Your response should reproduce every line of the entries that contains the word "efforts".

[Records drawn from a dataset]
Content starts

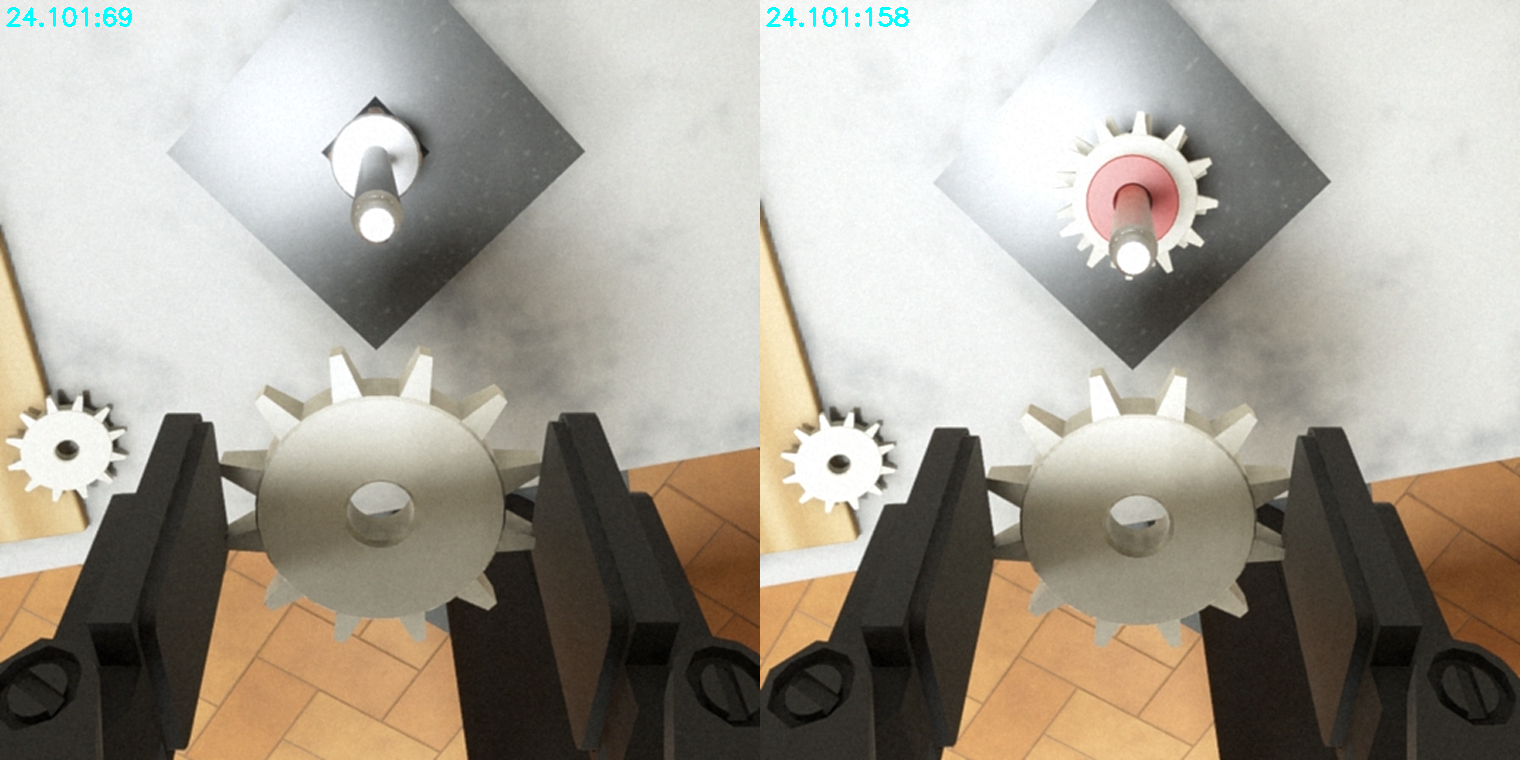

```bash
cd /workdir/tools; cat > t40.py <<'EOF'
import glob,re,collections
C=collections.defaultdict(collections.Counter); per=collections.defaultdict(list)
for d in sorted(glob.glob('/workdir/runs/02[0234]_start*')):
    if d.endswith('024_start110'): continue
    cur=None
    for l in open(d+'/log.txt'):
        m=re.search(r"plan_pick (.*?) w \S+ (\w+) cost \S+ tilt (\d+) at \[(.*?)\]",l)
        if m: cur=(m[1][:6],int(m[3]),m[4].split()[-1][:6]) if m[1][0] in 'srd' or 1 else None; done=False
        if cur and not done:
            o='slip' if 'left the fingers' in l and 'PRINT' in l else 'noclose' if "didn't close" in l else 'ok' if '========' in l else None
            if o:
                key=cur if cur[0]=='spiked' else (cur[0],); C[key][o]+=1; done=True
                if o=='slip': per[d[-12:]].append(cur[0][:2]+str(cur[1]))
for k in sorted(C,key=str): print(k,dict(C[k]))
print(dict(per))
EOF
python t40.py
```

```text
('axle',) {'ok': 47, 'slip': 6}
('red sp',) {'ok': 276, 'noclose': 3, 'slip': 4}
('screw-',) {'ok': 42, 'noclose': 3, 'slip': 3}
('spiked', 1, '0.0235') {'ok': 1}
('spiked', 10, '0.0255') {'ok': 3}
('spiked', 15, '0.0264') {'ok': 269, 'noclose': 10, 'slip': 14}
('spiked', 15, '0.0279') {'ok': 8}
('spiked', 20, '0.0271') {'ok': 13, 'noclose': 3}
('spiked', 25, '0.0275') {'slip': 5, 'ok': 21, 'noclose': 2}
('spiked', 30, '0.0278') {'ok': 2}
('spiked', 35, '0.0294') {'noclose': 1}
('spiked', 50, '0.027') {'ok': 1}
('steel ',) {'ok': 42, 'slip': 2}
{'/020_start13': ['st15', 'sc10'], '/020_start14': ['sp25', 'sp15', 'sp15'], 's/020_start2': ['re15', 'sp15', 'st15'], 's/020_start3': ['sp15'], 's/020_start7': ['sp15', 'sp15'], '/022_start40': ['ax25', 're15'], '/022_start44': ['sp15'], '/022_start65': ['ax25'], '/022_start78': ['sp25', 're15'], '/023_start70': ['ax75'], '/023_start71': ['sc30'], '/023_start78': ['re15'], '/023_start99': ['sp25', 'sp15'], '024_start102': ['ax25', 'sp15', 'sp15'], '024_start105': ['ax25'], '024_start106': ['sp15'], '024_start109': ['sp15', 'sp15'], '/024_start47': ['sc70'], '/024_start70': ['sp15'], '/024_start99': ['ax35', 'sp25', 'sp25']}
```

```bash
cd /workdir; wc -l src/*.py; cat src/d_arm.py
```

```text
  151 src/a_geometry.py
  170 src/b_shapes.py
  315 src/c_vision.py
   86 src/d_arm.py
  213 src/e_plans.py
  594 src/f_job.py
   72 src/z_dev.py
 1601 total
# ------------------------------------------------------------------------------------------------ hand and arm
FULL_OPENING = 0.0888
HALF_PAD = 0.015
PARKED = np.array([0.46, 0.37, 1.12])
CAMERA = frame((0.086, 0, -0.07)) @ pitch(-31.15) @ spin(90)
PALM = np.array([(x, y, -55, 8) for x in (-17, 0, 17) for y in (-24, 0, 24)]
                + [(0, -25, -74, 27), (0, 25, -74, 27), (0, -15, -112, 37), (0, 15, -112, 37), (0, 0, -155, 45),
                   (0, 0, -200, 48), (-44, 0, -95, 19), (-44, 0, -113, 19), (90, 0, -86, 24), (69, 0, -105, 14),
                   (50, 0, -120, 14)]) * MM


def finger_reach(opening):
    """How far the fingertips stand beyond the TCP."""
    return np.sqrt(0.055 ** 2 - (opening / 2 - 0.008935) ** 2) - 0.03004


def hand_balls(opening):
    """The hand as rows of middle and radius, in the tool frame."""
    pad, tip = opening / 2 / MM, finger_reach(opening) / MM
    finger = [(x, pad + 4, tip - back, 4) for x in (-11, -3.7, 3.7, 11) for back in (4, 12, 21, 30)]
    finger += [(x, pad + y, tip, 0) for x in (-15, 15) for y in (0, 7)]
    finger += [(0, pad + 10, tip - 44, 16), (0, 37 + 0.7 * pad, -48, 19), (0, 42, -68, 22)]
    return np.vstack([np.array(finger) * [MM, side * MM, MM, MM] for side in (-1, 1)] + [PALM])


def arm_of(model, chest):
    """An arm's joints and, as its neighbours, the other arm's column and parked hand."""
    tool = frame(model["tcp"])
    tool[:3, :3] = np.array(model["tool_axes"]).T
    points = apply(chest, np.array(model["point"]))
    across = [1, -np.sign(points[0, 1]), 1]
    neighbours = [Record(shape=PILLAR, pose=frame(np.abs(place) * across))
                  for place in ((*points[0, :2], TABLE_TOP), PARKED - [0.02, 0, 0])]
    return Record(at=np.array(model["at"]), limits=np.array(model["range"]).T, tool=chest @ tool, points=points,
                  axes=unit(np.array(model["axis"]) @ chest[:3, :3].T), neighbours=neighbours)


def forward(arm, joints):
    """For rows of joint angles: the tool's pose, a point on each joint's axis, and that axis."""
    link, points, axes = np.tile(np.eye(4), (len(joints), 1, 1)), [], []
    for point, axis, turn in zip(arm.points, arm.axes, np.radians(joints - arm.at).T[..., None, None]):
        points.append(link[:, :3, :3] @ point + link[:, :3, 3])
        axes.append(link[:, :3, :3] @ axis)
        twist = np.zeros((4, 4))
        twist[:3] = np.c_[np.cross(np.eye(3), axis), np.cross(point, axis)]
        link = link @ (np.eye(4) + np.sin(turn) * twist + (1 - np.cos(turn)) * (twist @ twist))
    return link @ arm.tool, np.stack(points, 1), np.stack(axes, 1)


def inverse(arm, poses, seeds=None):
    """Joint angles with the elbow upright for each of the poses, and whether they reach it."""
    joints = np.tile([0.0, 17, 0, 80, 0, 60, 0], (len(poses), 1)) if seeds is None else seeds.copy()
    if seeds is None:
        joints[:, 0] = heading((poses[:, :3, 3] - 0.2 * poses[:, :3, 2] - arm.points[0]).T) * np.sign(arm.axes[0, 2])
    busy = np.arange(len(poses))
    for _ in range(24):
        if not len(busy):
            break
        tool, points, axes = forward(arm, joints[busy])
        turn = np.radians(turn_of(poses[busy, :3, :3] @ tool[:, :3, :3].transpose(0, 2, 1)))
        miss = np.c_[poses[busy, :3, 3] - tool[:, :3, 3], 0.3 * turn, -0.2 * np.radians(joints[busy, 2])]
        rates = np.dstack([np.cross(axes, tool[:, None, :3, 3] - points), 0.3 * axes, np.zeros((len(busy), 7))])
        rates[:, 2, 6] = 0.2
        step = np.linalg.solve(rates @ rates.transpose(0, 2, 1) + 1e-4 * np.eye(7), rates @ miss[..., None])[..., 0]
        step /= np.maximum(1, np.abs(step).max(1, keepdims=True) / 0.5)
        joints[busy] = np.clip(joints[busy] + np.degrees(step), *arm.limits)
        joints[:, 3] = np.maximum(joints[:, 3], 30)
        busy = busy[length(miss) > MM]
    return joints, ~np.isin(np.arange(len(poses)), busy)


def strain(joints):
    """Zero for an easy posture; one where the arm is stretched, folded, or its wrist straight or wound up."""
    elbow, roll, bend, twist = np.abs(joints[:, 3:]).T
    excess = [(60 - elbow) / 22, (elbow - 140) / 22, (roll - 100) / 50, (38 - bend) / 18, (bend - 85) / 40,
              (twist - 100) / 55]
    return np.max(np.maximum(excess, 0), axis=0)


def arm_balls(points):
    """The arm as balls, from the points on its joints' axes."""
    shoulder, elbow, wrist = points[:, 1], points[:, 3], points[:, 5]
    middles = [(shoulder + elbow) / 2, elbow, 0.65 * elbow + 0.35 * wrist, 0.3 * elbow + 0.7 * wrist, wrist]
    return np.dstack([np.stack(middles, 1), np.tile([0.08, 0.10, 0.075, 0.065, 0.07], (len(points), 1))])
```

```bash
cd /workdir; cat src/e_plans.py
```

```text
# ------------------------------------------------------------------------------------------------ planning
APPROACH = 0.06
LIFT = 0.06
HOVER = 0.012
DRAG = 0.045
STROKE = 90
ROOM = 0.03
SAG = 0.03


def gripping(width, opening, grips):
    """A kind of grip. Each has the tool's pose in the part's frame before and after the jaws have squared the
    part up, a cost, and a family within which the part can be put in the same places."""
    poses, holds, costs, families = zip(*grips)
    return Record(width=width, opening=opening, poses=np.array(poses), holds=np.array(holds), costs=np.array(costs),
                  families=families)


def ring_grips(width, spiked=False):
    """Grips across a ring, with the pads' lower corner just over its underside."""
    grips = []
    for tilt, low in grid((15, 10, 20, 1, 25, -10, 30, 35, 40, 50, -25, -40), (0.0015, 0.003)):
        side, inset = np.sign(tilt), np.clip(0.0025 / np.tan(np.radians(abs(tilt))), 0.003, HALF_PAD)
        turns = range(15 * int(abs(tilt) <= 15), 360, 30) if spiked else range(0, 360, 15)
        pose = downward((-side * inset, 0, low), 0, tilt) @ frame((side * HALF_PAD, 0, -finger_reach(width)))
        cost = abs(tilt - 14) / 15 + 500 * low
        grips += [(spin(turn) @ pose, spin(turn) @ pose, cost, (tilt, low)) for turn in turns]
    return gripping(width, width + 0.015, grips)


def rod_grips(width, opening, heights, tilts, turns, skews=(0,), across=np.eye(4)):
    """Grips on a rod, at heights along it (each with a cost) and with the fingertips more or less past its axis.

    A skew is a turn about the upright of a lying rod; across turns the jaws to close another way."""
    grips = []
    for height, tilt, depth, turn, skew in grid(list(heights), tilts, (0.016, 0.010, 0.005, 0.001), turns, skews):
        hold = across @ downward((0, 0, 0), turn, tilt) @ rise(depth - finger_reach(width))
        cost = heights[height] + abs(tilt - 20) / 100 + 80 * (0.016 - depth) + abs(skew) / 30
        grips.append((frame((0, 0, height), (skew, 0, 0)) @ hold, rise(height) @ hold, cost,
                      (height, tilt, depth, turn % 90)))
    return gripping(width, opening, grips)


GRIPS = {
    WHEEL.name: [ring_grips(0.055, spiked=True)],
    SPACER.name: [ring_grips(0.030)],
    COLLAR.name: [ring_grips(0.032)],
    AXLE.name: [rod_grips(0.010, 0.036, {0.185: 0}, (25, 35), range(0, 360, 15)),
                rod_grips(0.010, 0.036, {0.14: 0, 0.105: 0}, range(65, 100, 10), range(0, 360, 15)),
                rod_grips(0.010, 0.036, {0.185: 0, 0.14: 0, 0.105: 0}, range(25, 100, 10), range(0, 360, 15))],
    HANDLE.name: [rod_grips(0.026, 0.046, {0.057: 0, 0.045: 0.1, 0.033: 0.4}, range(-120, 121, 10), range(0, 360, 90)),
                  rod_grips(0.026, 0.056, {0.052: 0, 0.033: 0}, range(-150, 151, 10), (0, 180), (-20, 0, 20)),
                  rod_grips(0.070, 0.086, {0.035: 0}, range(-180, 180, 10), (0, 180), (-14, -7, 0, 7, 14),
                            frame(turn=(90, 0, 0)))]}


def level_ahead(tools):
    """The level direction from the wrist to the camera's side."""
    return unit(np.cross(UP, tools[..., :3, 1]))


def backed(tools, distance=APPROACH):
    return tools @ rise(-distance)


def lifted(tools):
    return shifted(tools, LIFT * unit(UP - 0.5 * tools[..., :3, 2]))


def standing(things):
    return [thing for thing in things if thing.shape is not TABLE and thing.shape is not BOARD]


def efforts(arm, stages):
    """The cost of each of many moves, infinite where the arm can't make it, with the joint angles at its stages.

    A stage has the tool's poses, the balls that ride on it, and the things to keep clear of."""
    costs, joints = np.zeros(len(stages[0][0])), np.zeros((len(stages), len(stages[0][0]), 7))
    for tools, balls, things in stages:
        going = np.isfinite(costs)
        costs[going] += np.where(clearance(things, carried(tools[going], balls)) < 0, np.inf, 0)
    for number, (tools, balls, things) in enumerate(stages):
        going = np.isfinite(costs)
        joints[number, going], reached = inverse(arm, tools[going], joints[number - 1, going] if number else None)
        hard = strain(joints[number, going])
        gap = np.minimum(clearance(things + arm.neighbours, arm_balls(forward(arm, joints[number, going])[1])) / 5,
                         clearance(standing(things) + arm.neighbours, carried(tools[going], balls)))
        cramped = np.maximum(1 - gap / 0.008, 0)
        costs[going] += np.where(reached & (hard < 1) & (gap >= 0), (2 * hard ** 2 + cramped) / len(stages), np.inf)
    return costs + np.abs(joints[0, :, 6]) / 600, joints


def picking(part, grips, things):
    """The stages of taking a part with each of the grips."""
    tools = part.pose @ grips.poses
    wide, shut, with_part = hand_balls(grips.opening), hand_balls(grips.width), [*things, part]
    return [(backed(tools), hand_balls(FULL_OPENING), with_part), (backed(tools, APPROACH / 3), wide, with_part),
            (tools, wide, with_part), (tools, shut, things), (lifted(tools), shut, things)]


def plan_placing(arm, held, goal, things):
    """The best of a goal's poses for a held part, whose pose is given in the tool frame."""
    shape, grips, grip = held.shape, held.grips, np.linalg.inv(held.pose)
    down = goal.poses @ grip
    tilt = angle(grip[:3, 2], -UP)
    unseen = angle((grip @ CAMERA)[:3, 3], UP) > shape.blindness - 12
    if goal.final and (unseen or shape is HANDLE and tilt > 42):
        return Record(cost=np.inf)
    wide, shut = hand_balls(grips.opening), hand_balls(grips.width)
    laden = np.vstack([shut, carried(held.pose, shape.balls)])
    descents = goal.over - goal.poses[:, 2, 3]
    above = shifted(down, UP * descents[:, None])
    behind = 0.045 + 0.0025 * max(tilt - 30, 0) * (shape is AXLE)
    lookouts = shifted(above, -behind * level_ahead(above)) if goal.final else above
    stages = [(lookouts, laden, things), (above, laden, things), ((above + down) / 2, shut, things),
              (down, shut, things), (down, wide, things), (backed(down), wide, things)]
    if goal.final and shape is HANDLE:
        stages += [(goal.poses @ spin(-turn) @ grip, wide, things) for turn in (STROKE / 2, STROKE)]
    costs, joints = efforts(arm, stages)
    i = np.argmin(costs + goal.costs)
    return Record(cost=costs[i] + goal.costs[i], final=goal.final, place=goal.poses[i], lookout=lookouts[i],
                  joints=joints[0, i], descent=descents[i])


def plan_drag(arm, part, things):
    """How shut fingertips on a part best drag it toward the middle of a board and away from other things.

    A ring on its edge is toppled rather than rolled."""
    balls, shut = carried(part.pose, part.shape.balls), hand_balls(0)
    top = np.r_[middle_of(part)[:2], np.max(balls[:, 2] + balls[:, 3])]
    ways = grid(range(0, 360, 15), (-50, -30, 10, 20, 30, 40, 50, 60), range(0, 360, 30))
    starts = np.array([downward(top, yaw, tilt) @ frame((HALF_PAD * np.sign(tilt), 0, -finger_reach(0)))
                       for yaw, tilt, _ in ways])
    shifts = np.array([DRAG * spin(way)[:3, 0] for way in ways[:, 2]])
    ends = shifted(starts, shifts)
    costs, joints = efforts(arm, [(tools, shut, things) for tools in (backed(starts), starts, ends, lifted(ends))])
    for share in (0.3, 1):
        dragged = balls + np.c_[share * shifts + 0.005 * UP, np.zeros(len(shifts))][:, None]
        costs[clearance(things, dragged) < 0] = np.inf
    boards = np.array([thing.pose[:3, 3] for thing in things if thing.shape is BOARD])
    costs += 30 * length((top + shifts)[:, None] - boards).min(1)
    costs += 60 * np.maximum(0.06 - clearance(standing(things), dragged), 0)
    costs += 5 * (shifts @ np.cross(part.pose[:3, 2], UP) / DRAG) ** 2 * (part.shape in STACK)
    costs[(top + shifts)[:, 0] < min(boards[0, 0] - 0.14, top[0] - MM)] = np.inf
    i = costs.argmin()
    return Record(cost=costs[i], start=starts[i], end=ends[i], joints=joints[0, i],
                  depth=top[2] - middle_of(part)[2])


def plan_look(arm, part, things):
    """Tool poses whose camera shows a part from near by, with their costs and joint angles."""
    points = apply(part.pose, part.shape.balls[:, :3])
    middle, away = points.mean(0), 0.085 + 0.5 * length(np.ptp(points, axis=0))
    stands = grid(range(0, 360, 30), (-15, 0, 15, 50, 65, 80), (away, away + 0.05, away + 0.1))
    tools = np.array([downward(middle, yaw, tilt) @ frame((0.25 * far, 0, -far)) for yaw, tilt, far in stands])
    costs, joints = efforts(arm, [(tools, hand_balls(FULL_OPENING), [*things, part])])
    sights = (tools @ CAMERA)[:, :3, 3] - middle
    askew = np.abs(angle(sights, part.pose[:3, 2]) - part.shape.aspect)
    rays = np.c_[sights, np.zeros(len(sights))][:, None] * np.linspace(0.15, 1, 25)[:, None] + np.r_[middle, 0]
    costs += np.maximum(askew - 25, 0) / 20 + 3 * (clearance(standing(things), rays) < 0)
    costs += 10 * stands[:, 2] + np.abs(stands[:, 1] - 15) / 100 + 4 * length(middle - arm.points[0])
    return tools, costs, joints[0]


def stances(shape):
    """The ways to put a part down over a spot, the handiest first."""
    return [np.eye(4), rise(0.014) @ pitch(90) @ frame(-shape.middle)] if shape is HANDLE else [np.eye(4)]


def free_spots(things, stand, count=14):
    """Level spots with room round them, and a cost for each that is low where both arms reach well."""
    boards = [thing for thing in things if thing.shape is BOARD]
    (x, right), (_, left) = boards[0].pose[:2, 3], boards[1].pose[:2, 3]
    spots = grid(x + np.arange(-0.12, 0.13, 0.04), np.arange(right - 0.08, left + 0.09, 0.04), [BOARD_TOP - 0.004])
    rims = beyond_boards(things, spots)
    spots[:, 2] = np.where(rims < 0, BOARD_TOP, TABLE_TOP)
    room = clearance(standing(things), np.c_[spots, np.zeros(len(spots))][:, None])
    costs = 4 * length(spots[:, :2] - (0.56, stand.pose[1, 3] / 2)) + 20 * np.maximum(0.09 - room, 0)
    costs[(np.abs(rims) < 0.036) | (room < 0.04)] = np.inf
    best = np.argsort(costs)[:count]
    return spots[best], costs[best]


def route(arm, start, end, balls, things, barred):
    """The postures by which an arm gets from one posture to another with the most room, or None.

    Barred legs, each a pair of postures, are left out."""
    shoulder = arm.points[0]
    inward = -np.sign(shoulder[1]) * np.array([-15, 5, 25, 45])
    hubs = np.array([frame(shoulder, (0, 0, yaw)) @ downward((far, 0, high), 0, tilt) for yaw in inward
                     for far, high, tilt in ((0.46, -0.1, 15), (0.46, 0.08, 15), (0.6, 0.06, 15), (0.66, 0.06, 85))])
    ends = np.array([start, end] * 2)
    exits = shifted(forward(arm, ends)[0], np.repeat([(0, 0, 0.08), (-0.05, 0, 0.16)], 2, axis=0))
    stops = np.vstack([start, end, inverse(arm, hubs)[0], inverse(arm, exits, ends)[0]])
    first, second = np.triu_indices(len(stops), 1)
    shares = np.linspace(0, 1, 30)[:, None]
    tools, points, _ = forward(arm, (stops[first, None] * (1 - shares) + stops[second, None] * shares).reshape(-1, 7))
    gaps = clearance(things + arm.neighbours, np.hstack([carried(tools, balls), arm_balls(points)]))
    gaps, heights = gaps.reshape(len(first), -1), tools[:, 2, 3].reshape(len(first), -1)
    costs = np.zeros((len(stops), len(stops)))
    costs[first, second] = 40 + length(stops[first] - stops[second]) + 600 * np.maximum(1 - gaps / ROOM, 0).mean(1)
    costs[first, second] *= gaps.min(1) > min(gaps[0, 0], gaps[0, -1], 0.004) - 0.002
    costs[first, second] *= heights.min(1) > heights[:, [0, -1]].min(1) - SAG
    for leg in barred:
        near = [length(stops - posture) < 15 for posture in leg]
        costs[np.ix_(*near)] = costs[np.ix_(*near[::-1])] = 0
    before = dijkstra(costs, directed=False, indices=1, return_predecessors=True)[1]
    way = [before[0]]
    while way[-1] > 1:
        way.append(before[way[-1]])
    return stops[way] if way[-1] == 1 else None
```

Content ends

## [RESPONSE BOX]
def efforts(arm, stages):
    costs, joints = efforts(arm, stages)
    costs, joints = efforts(arm, [(tools, shut, things) for tools in (backed(starts), starts, ends, lifted(ends))])
    costs, joints = efforts(arm, [(tools, hand_balls(FULL_OPENING), [*things, part])])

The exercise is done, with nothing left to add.